I'm Brett Slatkin and this is where I write about programming and related topics. You can contact me here or view my projects.

22 January 2018

Worrying

The most valuable skill you can have as a junior developer is the ability to worry.

Advice I've often heard from senior developers is to "delegate responsibilities, not tasks". The idea is that you ask a junior teammate to take ownership of delivering an outcome without being specific about how to do it. This gives them autonomy and flexibility, providing enough room for them to come up with a creative solution on their own. They'll also learn a lot by pushing their own boundaries in the process. If you only delegate tasks, you'll artificially limit what your teammate can do and prevent them from achieving a truly excellent result.

Sounds great, but concretely how do you go about delegating responsibilities? Nobody explains that part. Sometimes it seems obvious, like asking a teammate to "reduce the number of user-visible HTTP 500s by 90%" without any guidance. The result you're looking for is quantifiable. There are many ways to do it (e.g., better tests, more logs, profiling). Asking someone to take responsibility for improving such a metric is straightforward.

But important goals are usually much more amorphous, like "make sure our most valuable customer is happy". There are metrics in there, sure, but the hardest parts are addressing the human factors: Is the customer confident in our product? Are they satisfied with our team's level of attentiveness? Does our roadmap align with their long-term needs? Are they considering switching to another provider? You can't easily quantify the answers to these questions or measure how software development causes incremental improvements to them.

How do you ask someone to be responsible for such an open-ended goal?

My approach is to ask them to "worry on my behalf" about the goal. Worrying is anticipating problems before they happen. Worrying is not taking for granted that everything will continue as planned. Worrying is finding and fixing bugs before anyone else notices. Worrying is being pessimistic about the quality of our codebase and the stability of our infrastructure. Worrying is identifying and mitigating risks in advance. Worrying is verifying the strength of relationships with more communication. Worrying on my behalf is considering everything that might go wrong so I don't have to. This is what I expect from people who take on responsibilities.

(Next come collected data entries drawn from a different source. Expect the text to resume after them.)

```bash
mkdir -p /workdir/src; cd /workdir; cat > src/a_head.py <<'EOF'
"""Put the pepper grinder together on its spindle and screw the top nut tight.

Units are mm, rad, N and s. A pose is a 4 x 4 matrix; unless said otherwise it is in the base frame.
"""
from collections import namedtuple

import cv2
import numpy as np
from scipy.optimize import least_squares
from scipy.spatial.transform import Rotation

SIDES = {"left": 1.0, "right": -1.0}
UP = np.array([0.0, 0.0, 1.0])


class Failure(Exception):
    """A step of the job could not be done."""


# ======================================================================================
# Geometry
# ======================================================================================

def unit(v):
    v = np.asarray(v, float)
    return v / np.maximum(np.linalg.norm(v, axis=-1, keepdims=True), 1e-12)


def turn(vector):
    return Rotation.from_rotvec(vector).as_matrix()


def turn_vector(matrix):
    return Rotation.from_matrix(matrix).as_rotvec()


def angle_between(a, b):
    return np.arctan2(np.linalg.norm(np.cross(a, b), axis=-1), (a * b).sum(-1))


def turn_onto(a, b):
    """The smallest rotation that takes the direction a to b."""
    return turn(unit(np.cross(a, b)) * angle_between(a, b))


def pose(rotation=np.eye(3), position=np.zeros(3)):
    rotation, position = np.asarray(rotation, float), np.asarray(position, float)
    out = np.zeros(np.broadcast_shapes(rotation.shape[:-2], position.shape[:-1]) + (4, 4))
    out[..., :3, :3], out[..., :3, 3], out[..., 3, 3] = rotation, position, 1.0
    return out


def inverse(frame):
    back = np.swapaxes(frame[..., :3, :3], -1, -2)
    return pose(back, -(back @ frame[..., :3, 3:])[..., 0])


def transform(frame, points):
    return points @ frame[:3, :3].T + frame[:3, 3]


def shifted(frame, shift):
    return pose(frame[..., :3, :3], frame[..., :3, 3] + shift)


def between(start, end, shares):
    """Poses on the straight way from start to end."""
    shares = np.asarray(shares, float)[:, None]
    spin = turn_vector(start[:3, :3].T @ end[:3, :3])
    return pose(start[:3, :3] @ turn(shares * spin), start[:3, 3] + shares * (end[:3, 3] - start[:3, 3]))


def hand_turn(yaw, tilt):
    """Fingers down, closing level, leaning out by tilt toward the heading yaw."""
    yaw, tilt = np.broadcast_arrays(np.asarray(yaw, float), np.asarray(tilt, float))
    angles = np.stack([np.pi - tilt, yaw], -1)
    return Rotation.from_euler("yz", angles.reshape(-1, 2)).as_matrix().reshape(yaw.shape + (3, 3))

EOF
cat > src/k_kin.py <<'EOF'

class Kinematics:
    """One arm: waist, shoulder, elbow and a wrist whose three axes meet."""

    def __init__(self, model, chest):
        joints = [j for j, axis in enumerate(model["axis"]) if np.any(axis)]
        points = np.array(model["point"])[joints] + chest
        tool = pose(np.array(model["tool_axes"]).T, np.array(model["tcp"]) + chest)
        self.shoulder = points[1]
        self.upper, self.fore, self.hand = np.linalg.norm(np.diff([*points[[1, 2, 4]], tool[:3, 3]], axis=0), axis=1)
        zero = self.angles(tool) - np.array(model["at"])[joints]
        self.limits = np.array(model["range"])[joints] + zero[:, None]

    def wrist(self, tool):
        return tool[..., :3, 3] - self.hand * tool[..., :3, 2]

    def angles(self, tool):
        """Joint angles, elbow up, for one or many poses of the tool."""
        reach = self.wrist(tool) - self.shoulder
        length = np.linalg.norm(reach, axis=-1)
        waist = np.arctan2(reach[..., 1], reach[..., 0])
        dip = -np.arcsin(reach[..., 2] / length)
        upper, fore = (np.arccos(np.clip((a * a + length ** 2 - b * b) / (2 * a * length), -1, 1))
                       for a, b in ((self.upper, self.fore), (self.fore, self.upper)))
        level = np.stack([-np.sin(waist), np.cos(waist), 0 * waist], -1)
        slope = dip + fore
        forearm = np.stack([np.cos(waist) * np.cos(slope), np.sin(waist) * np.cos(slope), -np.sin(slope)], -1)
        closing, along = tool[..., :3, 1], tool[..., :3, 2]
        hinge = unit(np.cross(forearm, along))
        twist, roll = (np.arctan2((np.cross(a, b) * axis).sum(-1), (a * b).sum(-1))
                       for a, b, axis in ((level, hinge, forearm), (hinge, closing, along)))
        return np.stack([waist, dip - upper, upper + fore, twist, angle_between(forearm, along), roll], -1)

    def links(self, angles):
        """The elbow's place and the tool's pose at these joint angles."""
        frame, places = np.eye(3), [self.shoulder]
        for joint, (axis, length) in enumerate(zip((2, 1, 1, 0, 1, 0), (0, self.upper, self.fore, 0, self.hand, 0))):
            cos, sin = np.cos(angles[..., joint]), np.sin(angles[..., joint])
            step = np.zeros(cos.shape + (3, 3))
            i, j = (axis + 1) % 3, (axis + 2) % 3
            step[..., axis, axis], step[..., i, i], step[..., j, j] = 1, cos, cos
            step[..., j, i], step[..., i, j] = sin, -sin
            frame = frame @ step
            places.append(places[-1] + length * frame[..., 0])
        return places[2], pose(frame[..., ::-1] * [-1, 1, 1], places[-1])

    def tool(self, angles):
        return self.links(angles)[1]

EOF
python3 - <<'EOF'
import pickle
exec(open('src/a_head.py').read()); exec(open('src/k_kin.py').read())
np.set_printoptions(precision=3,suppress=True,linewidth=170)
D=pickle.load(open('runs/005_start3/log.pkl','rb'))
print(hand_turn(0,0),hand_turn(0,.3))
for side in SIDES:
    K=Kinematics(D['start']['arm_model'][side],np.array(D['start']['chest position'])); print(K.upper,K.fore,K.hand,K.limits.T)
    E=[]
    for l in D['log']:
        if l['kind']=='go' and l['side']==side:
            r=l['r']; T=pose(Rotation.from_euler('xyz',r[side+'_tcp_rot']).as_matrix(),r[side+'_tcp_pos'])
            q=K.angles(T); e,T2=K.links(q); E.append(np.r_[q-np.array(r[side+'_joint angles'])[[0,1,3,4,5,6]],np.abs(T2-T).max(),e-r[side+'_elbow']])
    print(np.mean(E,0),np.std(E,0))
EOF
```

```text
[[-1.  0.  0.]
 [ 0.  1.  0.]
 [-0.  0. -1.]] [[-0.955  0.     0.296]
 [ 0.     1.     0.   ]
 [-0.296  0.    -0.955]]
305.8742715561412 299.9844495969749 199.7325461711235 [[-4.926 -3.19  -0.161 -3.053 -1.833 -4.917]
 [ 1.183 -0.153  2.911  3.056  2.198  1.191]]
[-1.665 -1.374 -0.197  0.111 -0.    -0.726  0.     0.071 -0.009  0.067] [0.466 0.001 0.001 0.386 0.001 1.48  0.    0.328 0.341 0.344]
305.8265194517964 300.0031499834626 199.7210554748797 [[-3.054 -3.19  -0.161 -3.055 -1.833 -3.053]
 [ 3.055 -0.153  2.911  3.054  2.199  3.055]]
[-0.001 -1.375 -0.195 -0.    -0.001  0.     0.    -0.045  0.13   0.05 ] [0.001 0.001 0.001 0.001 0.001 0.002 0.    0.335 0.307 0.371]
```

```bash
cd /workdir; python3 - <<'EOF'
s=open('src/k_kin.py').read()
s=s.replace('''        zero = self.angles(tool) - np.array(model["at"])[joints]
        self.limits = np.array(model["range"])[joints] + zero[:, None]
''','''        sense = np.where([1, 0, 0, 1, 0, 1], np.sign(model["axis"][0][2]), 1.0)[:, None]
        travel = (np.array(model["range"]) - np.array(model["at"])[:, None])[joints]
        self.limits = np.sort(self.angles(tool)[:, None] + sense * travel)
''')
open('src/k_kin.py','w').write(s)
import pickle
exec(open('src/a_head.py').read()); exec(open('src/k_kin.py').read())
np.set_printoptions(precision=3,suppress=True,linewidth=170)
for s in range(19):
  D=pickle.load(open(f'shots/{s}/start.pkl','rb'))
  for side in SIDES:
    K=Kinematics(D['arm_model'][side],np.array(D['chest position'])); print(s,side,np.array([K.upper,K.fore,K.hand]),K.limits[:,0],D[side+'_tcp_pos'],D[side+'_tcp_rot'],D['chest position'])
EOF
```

Delegating worries transforms my role as the technical lead into one where I'm listening to my teammates to figure out what needs to happen, instead of the other way around. I still ask many questions to fully understand issues and their severity. Then I reprioritize what our team will do across all of the various worries that comprise our project. Running a team this way reduces my responsibilities to 1) are the worriers I've delegated to worrying enough? and 2) is there anything new that I should be worried about? It's a more efficient use of everyone's time.